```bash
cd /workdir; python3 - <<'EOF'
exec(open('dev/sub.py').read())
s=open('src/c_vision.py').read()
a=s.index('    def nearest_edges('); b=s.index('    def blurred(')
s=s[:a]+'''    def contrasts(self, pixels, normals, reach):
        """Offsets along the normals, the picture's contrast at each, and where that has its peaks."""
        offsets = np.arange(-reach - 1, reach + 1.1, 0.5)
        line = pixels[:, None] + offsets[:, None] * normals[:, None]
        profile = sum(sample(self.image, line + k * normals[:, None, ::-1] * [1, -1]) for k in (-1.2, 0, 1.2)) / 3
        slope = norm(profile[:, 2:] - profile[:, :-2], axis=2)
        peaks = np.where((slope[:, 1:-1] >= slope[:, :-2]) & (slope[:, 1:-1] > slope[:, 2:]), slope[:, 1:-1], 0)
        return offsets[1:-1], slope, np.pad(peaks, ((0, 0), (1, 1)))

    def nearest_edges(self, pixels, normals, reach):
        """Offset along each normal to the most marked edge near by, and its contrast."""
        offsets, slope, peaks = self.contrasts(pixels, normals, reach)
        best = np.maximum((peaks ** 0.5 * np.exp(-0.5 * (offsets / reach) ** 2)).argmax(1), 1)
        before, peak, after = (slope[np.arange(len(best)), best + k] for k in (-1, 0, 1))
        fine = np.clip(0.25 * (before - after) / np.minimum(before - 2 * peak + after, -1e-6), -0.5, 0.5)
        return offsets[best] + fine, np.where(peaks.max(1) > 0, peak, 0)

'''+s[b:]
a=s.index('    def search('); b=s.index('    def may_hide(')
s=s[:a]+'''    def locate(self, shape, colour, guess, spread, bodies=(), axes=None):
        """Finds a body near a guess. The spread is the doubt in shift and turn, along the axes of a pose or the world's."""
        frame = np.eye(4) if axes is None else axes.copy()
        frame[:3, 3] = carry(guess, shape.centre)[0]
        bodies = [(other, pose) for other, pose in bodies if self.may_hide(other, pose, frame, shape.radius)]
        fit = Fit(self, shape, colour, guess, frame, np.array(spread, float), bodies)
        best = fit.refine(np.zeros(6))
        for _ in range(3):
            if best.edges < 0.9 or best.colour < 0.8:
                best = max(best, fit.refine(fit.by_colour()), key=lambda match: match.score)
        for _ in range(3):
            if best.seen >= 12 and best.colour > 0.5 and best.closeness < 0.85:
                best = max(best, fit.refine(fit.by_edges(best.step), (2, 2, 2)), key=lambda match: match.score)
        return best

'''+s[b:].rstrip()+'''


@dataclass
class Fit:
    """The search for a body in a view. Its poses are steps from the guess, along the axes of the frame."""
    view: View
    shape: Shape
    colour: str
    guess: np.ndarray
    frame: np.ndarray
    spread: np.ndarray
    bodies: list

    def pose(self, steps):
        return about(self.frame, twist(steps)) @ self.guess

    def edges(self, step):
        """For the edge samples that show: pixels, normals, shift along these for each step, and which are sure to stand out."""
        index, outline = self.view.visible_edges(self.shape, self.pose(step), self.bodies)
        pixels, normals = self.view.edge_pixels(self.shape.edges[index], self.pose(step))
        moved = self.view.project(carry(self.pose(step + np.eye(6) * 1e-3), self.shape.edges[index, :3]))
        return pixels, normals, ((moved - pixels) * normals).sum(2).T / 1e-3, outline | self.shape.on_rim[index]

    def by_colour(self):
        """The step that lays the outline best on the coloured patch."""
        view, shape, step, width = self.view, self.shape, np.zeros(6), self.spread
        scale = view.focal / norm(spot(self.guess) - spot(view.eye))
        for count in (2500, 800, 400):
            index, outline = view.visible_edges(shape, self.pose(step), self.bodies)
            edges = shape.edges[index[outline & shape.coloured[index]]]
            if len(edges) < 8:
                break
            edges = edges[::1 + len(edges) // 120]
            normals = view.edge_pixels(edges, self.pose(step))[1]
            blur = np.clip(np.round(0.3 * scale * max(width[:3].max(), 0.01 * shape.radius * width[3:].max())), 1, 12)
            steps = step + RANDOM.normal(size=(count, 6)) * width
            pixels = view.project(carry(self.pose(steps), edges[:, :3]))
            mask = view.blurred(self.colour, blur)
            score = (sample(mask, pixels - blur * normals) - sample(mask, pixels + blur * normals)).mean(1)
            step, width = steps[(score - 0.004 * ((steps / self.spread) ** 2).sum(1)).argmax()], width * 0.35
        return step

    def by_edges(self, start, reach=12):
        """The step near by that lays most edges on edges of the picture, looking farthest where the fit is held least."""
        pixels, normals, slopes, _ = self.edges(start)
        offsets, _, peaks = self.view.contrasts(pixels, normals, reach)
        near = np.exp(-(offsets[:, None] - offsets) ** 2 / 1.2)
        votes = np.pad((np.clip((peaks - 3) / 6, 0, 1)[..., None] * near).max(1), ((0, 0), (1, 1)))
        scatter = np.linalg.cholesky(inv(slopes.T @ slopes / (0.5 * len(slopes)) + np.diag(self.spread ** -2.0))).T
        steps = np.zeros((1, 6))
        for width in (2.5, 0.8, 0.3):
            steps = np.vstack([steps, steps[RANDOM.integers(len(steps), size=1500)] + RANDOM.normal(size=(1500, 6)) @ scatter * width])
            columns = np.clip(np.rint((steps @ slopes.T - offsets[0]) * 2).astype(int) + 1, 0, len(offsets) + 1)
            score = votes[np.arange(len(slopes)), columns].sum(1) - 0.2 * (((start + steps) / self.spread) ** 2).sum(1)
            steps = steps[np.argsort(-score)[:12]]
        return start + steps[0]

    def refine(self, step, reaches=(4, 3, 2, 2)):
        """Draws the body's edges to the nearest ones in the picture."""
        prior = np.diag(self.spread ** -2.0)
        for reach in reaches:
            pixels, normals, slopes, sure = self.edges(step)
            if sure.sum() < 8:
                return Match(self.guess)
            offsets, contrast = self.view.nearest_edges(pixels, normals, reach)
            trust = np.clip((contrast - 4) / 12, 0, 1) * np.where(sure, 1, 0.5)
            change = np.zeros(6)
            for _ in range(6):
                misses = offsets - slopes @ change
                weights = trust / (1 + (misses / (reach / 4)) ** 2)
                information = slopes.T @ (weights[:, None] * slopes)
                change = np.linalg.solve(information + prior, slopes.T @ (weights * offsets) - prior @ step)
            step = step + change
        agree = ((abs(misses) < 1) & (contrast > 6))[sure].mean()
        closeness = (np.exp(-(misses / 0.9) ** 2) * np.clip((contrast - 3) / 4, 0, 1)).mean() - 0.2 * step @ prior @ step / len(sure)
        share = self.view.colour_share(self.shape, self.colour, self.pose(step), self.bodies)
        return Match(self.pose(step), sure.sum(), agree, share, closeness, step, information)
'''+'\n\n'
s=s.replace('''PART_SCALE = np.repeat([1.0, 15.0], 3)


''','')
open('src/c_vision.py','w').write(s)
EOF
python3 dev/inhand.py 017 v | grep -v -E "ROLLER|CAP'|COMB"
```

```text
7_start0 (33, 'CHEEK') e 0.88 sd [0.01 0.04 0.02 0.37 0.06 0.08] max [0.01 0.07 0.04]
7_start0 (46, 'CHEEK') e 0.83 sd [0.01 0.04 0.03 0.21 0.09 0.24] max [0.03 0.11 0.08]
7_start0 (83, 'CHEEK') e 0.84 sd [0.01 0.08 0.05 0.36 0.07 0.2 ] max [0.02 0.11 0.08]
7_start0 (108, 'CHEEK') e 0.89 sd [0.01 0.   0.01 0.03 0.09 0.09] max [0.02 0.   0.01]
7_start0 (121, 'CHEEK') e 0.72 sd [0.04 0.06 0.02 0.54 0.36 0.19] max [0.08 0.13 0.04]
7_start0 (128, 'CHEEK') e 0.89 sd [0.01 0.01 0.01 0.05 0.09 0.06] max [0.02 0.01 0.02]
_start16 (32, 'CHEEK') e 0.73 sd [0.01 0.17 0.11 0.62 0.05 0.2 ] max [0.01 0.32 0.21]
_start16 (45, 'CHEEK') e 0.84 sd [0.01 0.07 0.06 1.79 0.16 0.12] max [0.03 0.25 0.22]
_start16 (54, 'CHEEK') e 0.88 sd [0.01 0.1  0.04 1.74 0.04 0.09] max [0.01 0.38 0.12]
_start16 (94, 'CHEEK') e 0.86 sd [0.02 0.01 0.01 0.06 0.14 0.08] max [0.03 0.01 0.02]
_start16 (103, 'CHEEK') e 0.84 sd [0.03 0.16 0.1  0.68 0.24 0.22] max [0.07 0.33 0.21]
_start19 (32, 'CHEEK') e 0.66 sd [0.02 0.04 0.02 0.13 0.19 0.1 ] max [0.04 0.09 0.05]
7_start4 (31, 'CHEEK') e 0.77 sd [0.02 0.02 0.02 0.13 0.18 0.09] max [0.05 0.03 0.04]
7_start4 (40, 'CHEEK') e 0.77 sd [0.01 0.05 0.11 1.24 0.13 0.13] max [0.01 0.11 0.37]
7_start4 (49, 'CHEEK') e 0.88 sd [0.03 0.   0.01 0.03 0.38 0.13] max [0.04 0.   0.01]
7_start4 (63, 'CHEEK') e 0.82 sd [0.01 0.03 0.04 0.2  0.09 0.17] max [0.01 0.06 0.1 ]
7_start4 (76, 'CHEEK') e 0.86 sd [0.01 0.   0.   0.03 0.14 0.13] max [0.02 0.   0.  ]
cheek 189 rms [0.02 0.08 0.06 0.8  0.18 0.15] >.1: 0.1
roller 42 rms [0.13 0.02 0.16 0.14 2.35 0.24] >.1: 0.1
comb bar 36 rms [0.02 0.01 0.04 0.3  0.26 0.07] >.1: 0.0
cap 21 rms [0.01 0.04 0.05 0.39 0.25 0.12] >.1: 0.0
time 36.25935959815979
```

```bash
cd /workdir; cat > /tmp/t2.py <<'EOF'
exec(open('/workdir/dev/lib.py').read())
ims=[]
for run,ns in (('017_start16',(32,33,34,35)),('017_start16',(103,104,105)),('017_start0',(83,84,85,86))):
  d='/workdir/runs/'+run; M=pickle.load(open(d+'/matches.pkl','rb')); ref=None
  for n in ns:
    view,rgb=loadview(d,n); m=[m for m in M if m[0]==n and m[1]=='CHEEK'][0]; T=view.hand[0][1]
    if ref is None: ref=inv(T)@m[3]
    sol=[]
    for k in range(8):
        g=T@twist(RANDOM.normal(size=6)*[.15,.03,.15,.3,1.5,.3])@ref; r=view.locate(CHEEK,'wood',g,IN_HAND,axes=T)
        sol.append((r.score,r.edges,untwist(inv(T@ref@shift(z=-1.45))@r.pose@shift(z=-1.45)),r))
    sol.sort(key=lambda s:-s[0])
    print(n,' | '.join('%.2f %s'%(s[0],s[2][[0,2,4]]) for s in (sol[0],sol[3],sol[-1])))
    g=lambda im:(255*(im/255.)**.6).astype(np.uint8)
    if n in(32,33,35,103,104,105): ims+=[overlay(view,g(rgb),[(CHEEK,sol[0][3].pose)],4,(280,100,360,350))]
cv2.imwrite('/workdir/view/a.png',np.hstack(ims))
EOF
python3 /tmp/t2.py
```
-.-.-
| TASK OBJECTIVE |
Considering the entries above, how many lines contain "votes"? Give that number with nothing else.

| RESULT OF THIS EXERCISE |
2